My partner, our 3 young children and I live on the eastside of Detroit. Our house is in what is referred to as the ‘impact area’ of the newly expanded and massive Jeep Stellantis Detroit Assembly Complex. I am also an organizer with Detroit People’s Platform and have been working with my neighbors on Beniteau Street, who live in closest proximity to the plant.

While my family and I live only blocks away from the plant and are impacted by the expansion, I’m presenting here to support the efforts of my neighbors on Beniteau. It is my belief that if the impact of this site is adequately mediated and remedied for those living right up on the complex, my family and everyone living around the plant will benefit.

Since the expansion was announced in early 2019, EGLE has hosted 3 public hearings and approved 2 air quality permits. My neighbors and I, along with advocates and experts have participated in each public hearing EGLE has hosted.
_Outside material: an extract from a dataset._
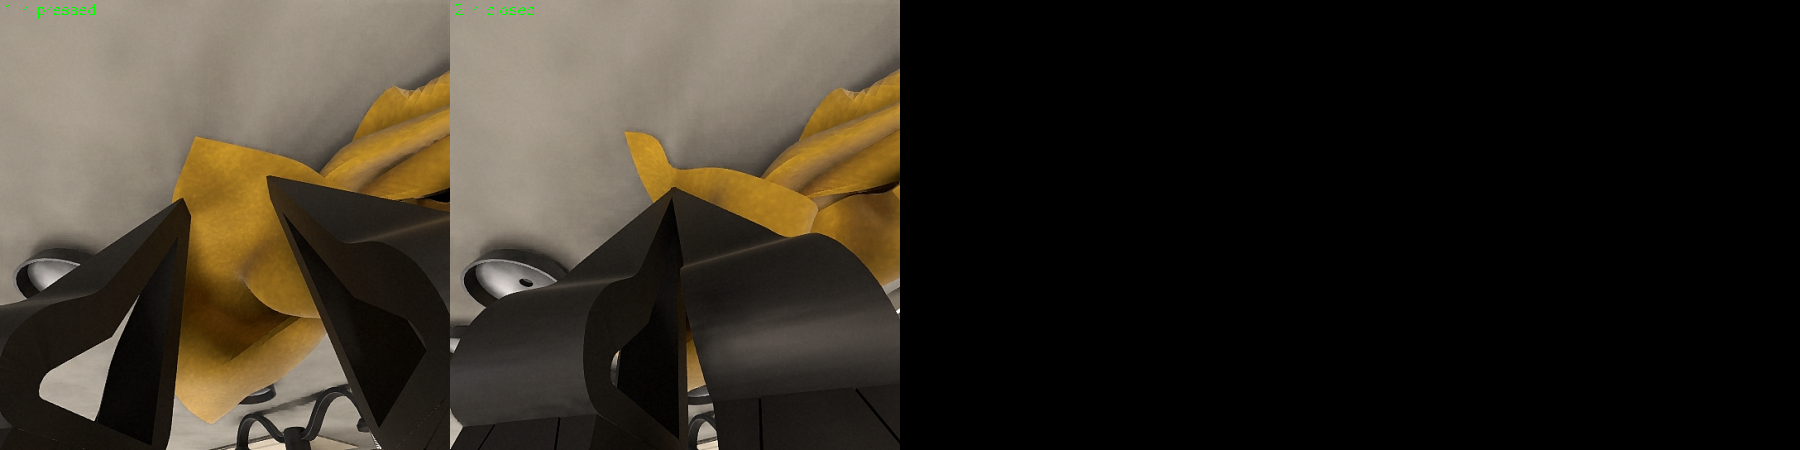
During these hearings a primary concern, repeated through the public comments is the extreme asthma hospitalization rates in the zip codes around the site. Experts called for environmental, economic and public health impact assessments to be completed before making a decision. Others called out the environmental racism inherent in moving ahead with the expansion in a nonattainment zone for ozone by decreasing emissions at a suburban plant to offset the increase in our 94% African-American, majority Black backyards

A recent letter to EGLE from elected officials noted that EGLE was aware of a high level of preexisting respiratory conditions in the area before granting permits to the company. Solid data, emotional pleas, and righteous outrage were shared but couldn’t be heard. EGLE considers air quality permits in a vacuum and by doing so makes the residents most impacted invisible. EGLE’s website reads “Comments EGLE can consider include technical mistakes, grammar and spelling mistakes, other rules that should be considered, and other items which should be included or removed.” Further, and more to the point, “Some issues EGLE cannot consider include popularity of the action, emission sources that are not part of the action, indoor air pollution, traffic, hours of operation, noises and lighting, and zoning issues.”

This is where EGLEs inherent race-problem perpetuates itself. How is it possible for our state regulators to protect frontline or environmental justice communities they can’t see or hear? The parameters they have established to make their decisions also become the justification of their abuse. They can’t consider the national study linking long-term exposure to air pollution and COVID-19 mortality. They can’t consider that in the U.S., Black children suffer disproportionately from asthma, and are seven to eight times more likely to die of asthma than white children. The fact that communities of color face nearly 40% more exposure to toxic air pollution than white communities is not just lost on EGLE, it can’t be heard.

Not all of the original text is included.